Но при этом бросалась в глаза особенно одна подробность: все фигуры на этой картине, кроме одного жреца, были представлены с золотистыми волосами, толстые, золотые косы сидящей девушки, рассыпавшись по ее плечам, свешивались до самого пола, цвет ее закрытых глаз, конечно, нельзя было определить, но у всех остальных женщин были голубые глаза… — Bionda chioma, occhio azzurro, e nero ciglio[9]
, как видно, искони веков были идеалом женской красоты. Данте, Петрарка, Бокаччио, Полициан, Ариост, Тасс и все поэты древнего и нового времени воспевали единогласно белокурые волосы, голубые глаза и черные брови своих красавиц…Прежде всего было очевидно, что это было белокурое племя, не имевшее в себе ничего семитического или восточного. Правда, у жреца борода и пряди волос, выбивавшиеся из-под остролистного венка на висках и затылке, были темны и курчавы, но он был один слишком на двадцать белокурых фигур.
Что же скрывается там, за дверью?
В рамке двери, богато украшенной чеканными узорами, Андрей Иванович скоро отыскал небольшую скобу. Поворачивая ее в разные стороны и нажимая то туда, то сюда, Андрей Иванович наконец попал на "секрет": пружина щелкнула, прозвенела, и дверь тихо отворилась.
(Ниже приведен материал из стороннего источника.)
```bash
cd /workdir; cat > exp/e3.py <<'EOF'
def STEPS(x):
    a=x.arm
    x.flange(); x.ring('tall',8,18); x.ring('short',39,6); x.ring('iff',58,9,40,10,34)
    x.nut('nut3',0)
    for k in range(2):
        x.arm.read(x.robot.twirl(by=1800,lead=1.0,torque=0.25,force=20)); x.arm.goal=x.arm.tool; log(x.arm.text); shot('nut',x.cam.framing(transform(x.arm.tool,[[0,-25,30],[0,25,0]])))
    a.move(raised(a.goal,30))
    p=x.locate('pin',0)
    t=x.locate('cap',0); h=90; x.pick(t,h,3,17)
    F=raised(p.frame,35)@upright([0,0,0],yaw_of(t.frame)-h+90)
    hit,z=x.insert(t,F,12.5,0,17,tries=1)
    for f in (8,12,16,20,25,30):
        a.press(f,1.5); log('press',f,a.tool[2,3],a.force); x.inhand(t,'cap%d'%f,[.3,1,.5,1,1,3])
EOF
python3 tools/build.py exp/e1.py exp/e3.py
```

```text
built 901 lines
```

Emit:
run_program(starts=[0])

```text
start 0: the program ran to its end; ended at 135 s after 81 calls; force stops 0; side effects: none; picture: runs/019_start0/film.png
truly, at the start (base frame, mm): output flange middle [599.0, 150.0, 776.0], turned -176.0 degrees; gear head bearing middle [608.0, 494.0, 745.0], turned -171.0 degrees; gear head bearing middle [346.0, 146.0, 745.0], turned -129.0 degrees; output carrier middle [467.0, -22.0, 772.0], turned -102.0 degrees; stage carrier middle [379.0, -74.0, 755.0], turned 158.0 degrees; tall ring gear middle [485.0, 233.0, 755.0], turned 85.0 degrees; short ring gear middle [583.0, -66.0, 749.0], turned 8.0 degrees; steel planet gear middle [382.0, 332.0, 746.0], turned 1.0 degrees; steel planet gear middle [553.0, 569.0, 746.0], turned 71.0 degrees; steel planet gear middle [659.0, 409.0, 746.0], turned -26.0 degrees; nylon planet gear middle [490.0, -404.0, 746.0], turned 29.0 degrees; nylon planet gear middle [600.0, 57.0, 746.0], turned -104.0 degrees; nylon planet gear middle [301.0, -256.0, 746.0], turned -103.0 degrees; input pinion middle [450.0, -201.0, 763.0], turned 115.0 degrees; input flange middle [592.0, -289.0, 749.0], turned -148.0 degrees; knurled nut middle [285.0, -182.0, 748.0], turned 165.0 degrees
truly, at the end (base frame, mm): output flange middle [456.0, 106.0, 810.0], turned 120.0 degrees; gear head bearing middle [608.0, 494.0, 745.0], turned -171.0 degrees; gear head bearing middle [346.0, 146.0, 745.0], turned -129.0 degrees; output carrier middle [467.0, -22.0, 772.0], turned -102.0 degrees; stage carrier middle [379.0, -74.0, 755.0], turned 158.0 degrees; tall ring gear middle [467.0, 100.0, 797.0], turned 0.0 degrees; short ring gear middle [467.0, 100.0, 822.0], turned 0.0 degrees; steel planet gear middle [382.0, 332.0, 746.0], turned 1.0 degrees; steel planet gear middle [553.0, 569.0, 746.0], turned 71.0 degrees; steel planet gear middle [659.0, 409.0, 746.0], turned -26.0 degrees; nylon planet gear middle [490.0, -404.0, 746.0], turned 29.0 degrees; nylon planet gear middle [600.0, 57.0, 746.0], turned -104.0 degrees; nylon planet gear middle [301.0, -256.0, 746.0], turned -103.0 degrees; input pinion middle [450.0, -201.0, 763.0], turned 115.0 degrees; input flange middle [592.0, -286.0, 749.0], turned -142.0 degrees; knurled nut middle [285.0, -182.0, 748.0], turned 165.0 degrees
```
Проникнутый священным трепетом, Андрей Иванович вошел в открытую дверь и остановился в безмолвном изумлении и восторге: перед ним, среди обширной, круглой залы, на золотом кресле, вроде трона, сидела та самая девственная красавица, богиня или царица острова, изображение которой он видел в первый раз в лесном храме и которое преследовало его здесь почти на каждом шагу, на каждой картине, на каждом барельефе… В нескольких шагах от этого возвышенного трона стояло что-то вроде гробницы, и на ней находилось изваяние, знакомое уже Андрею Ивановичу: это была статуя коленопреклоненного жреца с изломанным жезлом у ног… Но Андрей Иванович только мельком взглянул на эту гробницу и затем сосредоточил все свое внимание на прелестной фигуре царственной девы.